2.1 - A Brief Empirical Excursus


Before proceeding, it will help to consider some evidence on how the structures of output and employment vary over time in a particular economy. Within industry data are not available to us, but the inter industry data generated in the NBER data base are and they cover the output, employment and productivity dynamics for 459 USA industries over the period 1958-1997. From this data base we can track movements in output and employment shares at the four digit level, still aggregated data, but sufficiently refined to identify detailed inter sectoral changes in output and resource allocation. We would expect these changes to be smaller than those occurring within sectors, but the matter of how large and variable they are is clearly of interest as it bears directly on the productivity accounting question.


Consider first the relative movement in employment and output shares [17][17] In calculating the latter we have two alternatives:.... Figure 2 shows the annual correlation coefficients between employment shares and real output shares across the sectors.

2 - Annual correlation coefficient between employment and real output share 1958-1996 (excl. 3571, 3674)2

They are positive but decline progressively over the period, indicating a weakening of a general tendency for above average output shares to be associated with above average employment shares. Further light on the relationship between the two dimensions of population structure is provided by the movement over time in the population averages of the sector shares, measured by the employment and output share Herfindahl indices.


If this index is declining, there is a general tendency for sectors with above average employment or output shares to have below average employment or output growth rates and conversely if the index is increasing. Figure 3 shows the respective movements of the real output and employment Herfindahl indices which exhibit quite different histories. Output structure is more concentrated than employment structure and shows greater variability. The employment Herfindahl declines steadily until 1980 and then returns to its 1958 value by the close of the period. The output Herfindahl is generally declining until 1980 but then appears to lose this trend. Movements of the Herfindahl indices of this degree can be a summary statement of a considerable degree of intersectoral turbulence, and one way to expose this further is to measure the ‘instability’ in employment and output shares by computing the sum of the absolute annual changes in market shares across the sectors [18][18] See Mazzucato (2000) for discussion of these measu.... Figure 4 shows the outcome for the employment and output patterns and indicates considerable and correlated instability between the two indices, with output shares more unstable than employment shares [19][19] Over the sample period the average of the output instability.... In a loose sense the employment structure is more ‘sticky’ than the output structure.
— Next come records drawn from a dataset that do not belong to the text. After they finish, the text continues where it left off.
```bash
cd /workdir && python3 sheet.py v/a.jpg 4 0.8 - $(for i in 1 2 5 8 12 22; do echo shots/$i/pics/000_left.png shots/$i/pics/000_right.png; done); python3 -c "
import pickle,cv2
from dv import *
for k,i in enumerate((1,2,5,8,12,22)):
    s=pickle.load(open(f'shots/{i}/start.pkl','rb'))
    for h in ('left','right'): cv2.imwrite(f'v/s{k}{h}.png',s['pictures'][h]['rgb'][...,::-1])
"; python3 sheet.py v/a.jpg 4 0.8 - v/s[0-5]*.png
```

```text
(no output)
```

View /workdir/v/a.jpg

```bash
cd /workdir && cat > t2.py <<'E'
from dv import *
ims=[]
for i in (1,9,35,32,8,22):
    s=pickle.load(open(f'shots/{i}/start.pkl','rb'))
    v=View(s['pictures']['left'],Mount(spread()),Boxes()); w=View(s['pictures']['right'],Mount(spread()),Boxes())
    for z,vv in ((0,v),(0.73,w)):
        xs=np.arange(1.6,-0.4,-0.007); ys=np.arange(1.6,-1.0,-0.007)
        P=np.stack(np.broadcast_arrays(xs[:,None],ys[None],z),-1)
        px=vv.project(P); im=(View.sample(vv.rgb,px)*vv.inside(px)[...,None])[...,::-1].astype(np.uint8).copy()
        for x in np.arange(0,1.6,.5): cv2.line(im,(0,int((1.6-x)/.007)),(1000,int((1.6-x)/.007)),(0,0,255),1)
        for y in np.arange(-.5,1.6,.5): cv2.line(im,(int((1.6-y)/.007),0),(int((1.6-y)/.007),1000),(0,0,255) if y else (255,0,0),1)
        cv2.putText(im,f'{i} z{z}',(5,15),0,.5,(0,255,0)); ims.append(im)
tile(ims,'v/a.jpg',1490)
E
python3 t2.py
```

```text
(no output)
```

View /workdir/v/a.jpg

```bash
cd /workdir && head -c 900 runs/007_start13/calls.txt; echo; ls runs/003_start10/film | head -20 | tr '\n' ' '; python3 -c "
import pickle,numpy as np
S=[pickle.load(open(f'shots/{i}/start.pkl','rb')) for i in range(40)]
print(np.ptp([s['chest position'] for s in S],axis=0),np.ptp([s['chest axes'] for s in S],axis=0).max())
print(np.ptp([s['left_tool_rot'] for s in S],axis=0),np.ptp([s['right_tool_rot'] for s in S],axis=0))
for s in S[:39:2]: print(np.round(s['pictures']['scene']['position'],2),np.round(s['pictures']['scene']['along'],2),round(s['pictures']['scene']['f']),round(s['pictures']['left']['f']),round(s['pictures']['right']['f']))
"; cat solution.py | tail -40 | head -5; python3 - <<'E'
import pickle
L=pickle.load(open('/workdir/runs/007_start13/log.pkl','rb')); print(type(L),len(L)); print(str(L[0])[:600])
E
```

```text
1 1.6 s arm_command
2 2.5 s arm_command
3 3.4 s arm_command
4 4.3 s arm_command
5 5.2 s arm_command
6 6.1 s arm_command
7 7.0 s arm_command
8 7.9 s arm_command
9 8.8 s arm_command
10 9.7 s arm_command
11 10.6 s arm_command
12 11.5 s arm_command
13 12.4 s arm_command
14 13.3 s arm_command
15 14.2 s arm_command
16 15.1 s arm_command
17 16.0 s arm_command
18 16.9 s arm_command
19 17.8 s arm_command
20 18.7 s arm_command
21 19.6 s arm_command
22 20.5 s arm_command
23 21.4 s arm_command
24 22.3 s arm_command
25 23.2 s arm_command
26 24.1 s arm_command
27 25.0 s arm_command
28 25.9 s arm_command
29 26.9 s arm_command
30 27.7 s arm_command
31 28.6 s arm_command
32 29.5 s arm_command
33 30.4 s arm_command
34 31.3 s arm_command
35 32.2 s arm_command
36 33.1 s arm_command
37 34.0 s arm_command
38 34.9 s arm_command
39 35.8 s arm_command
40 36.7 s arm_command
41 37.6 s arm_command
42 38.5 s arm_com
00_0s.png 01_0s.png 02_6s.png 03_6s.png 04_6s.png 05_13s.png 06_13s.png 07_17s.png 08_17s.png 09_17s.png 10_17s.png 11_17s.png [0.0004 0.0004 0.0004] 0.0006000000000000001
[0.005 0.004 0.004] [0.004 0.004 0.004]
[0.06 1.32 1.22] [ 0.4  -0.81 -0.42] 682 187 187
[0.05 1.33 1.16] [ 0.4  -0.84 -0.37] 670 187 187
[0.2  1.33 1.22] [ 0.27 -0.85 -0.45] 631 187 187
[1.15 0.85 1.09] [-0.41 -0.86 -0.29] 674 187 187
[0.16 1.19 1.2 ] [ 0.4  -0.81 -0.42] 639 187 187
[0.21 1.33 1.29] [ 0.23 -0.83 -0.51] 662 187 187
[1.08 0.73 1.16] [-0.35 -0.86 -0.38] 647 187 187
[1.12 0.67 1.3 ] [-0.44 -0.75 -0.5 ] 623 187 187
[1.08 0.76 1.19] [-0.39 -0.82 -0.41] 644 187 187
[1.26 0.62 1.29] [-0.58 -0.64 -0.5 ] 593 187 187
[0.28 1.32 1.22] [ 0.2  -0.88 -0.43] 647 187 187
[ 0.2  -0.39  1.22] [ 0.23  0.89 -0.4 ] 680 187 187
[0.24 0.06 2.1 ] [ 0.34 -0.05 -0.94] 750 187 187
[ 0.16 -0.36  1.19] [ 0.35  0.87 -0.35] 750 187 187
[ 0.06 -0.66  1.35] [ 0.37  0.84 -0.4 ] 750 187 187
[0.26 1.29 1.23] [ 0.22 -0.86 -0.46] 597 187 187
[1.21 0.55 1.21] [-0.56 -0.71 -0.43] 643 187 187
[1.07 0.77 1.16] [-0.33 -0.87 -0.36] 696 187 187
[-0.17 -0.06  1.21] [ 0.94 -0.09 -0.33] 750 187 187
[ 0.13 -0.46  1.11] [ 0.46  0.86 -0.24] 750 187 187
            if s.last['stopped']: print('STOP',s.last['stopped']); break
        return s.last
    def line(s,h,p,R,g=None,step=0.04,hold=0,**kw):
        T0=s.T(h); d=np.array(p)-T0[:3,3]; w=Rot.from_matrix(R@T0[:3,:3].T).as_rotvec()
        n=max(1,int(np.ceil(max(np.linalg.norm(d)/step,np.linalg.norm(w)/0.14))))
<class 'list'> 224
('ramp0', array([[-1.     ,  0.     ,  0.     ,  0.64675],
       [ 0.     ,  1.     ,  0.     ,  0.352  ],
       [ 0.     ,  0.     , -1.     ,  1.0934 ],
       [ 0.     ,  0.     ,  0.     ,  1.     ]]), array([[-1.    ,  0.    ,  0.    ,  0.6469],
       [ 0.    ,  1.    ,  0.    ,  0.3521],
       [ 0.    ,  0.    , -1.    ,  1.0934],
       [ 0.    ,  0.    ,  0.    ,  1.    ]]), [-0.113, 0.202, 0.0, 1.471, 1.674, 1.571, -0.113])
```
3 - Herfindahl (H) Indices Employment and Real Output 1958-19963
4 - Instability Indices (I) for Employment and Real Output Shares 1958-19964

Notwithstanding that the industry data will have averaged away a great deal of intra industry evolution it remains the case that there is considerable turbulence even at this quite highly aggregated level.


One immediate consequence of these different patterns of evolution is that the respective changes in the employment structure and output structure will have different effects on the movement of aggregate labour productivity and unit labour requirements. There will be different ‘within’ and ‘between’ effects, according to whether the weights for constructing the population aggregate are derived from output or employment. To drive this home, consider the different evolutions of aggregate labour productivity and aggregate unit labour requirements in our NBER data set. In the aggregate the movement of one is exactly the inverse of the movement of the other so they should tell the same story when the decomposition is carried out. A simple test for this is to follow the procedure used by Olley and Pakes (1996) and compare the share weighted movements of the weighted average productivity measures (true productivity) with the corresponding averages constructed by assuming that each sector has the same share in the population total - the simple, arithmetic average. The simple average eliminates any effects of structural change on the computed aggregate. The difference between the two averages is a ‘rough and ready’ indicator of how much the actual structure contributes to aggregate productivity or labour efficiency.


Figure 5 shows the results for labour productivity (5a) and unit labour requirements (5b). Again they tell very different stories. As far as labour productivity is concerned the structure of employment makes very little difference to the movement of aggregate labour productivity until 1978 after which the two measures diverge such that the effect of structure is to reduce true, aggregate productivity relative to the simple average. In respect of unit labour requirements the difference between the two measures is more marked with the effect of output structure adding considerably to the overall efficiency with which labour is used, between 25 and 40 percentage points depending on the year.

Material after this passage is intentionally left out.